Nouvelles, fables, allégorie de l'écriture,  les chapitres consacrés à la littérature et son absurdité jubilatoire sont coupés des récits de découvertes de villes imaginaires - ville-miroir, ville soporifique, hypermnésique... - et de travers de société pour le moins déconcertants: échangisme...d'identité, multiplication de celles-ci, rajeunissements intempestifs, ....
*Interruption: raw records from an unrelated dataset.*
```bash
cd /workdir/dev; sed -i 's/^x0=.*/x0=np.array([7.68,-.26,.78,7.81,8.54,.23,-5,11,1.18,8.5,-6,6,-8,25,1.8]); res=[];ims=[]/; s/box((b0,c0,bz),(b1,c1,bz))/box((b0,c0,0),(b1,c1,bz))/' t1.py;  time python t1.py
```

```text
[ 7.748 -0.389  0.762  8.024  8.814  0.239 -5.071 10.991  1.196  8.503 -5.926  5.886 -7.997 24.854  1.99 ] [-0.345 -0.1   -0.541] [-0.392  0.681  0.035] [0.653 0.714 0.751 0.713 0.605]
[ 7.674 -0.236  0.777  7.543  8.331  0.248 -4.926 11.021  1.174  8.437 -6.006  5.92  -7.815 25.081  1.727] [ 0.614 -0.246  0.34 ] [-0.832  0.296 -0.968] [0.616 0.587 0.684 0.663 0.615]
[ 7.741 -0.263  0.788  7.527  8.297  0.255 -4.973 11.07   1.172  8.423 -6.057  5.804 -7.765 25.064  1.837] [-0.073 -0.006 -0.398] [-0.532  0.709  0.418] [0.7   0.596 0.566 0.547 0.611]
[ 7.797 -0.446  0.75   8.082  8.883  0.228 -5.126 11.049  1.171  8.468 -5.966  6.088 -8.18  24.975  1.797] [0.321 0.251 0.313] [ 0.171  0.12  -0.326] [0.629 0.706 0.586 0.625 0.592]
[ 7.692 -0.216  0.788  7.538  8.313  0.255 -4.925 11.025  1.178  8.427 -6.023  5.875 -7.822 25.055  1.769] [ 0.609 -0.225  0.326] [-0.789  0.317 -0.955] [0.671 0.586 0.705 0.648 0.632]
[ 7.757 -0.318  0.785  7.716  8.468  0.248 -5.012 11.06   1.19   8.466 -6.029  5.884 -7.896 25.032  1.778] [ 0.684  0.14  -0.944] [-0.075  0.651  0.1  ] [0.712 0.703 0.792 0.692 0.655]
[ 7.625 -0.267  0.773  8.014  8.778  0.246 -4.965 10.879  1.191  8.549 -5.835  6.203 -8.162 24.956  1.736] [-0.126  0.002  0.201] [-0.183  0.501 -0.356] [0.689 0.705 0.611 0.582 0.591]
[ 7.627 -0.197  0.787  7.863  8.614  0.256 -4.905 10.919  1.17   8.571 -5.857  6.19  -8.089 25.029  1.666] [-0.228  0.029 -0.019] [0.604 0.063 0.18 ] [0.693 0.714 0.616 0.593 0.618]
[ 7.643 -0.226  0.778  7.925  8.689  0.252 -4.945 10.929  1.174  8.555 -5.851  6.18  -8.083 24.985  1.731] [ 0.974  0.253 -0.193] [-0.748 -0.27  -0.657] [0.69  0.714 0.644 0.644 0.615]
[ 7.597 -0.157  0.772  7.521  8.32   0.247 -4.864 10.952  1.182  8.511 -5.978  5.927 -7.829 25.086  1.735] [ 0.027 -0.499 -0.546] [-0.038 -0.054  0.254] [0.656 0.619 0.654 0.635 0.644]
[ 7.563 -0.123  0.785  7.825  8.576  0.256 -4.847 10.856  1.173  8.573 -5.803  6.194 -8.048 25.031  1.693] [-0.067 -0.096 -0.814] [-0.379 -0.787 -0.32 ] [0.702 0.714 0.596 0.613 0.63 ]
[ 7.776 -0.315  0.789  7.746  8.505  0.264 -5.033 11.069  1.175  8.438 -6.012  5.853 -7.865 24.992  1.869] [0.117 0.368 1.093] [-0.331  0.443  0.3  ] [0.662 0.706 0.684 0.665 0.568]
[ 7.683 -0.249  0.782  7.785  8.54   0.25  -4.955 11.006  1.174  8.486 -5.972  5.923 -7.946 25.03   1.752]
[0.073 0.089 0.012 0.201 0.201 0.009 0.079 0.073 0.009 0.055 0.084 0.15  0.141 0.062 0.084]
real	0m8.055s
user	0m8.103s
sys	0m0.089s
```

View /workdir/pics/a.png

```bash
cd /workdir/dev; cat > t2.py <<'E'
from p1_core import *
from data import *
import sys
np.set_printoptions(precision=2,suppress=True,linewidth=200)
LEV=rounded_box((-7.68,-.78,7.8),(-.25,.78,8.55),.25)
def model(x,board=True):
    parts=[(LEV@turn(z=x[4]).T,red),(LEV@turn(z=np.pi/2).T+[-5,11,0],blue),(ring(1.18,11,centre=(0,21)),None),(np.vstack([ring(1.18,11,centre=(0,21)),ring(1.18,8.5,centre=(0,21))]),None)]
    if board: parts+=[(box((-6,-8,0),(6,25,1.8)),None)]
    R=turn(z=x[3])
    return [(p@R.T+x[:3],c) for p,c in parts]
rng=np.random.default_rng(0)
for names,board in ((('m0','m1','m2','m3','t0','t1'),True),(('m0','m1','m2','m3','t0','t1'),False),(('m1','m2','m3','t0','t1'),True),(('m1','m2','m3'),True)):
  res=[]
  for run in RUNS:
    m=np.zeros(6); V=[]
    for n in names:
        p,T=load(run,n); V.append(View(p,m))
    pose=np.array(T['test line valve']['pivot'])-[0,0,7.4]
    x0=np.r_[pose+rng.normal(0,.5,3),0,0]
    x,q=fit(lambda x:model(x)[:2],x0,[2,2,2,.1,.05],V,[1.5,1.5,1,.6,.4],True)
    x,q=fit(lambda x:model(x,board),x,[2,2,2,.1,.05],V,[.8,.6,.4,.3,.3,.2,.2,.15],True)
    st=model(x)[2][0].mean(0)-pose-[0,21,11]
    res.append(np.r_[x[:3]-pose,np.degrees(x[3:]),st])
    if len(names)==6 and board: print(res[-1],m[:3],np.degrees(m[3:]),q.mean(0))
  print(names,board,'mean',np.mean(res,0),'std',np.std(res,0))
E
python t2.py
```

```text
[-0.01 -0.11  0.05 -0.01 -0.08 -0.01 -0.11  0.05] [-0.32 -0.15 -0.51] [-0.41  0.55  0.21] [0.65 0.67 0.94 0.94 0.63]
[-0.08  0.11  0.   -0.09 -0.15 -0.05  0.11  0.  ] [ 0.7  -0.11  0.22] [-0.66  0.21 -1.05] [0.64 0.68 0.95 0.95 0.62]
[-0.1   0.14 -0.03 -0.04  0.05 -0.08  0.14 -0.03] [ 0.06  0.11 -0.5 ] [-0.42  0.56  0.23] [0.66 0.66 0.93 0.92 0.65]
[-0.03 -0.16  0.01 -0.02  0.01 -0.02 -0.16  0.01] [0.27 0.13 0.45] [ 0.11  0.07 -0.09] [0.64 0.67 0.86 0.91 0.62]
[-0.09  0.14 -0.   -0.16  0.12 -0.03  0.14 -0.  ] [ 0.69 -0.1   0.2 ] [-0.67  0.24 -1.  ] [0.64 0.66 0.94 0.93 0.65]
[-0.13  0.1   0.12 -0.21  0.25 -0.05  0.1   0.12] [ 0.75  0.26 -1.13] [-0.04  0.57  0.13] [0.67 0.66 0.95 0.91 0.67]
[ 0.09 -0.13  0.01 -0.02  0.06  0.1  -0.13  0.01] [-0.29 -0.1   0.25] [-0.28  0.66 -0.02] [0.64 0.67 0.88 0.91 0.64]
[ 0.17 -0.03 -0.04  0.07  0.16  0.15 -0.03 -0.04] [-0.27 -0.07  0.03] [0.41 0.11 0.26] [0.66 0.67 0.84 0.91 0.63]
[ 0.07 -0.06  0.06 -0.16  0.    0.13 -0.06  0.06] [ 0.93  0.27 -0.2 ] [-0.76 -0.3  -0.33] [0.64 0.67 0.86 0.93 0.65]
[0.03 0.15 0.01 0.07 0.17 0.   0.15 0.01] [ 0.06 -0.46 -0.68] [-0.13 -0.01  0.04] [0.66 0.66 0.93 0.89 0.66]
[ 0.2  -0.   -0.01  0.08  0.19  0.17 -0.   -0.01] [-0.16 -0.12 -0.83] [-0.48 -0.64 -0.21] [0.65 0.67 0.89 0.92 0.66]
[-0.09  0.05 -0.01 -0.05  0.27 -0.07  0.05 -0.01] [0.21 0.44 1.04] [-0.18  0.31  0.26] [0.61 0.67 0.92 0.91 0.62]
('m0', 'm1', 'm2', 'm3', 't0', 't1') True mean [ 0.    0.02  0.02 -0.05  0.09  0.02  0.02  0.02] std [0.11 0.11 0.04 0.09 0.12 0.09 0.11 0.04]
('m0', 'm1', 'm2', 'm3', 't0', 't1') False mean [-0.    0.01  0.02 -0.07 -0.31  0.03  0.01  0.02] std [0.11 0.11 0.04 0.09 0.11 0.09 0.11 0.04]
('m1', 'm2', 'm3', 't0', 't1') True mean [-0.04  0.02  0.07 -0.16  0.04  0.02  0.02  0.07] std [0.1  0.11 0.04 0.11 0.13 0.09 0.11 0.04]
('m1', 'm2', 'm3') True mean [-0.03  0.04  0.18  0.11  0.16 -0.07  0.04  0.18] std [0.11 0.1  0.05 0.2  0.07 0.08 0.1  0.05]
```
Renouant avec la veine drôlissime des "Contes carnivores" (Le Seuil 2008 - Prix Rossel) et celle d'un Petit Prince, en voyage en Absurdie,  l'écrivain belge  - il enseigne le Droit à Dijon - mène à son comble, avec une rigueur cartésienne,  la logique de raisonnements loufoques.

Quiriny rime avec… génie.

Apolline Elter

Une collection très particulière, Bernard Quiriny, nouvelles, mars 2012, 186 pp, 17 €

 

Prolongation de lecture:

 

AE, Bernard Quiriny, la visite de la bibliothèque de Pierre Gould dévoile une série important e de pistes de romans. C’est le côté « gigogne » d’Une collection très particulière ? 

 

Bernard Quiriny : D’une certaine manière, oui : ce livre possède un côté « malle aux trésors », ainsi qu’un côté Rubik’s Cube. Mais je crois que les faux romans inventoriés par Gould sont destinés à demeurer à l’état imaginaire. A moins qu’un auteur désoeuvré ne veuille les écrire…

 

AE :  Enrique Vila –Matas avait signé la préface des Contes carnivores. Est-il meilleur hommage que d’évoquer La Lecture assassine,  « un livre qui tue ses lecteurs. »

 

Bernard Quiriny : Non seulement il m’avait fait l’honneur de préfacer « Contes carnivores », mais il m’a cité dans son « Journal Volubile ». La moindre des choses était de l’inclure à mon tour dans ce livre, comme je l’avais déjà fait dans « L’Angoisse… ». Disons que c’est une sorte de correspondance implicite transportée par livres.

 

AE : Un écrivain a-t-il toujours besoin d’un  « caillou dans sa chaussure pour le faire boiter » ?

 

Bernard Quiriny : Je n’en suis pas sûr. C’est une théorie de Gould, mais elle ne me convainc qu’à moitié. Personnellement, le moindre caillou dans ma chaussure aurait tendance à me paralyser. Ce qui me permet, pour une fois, de n’être pas d’accord avec lui.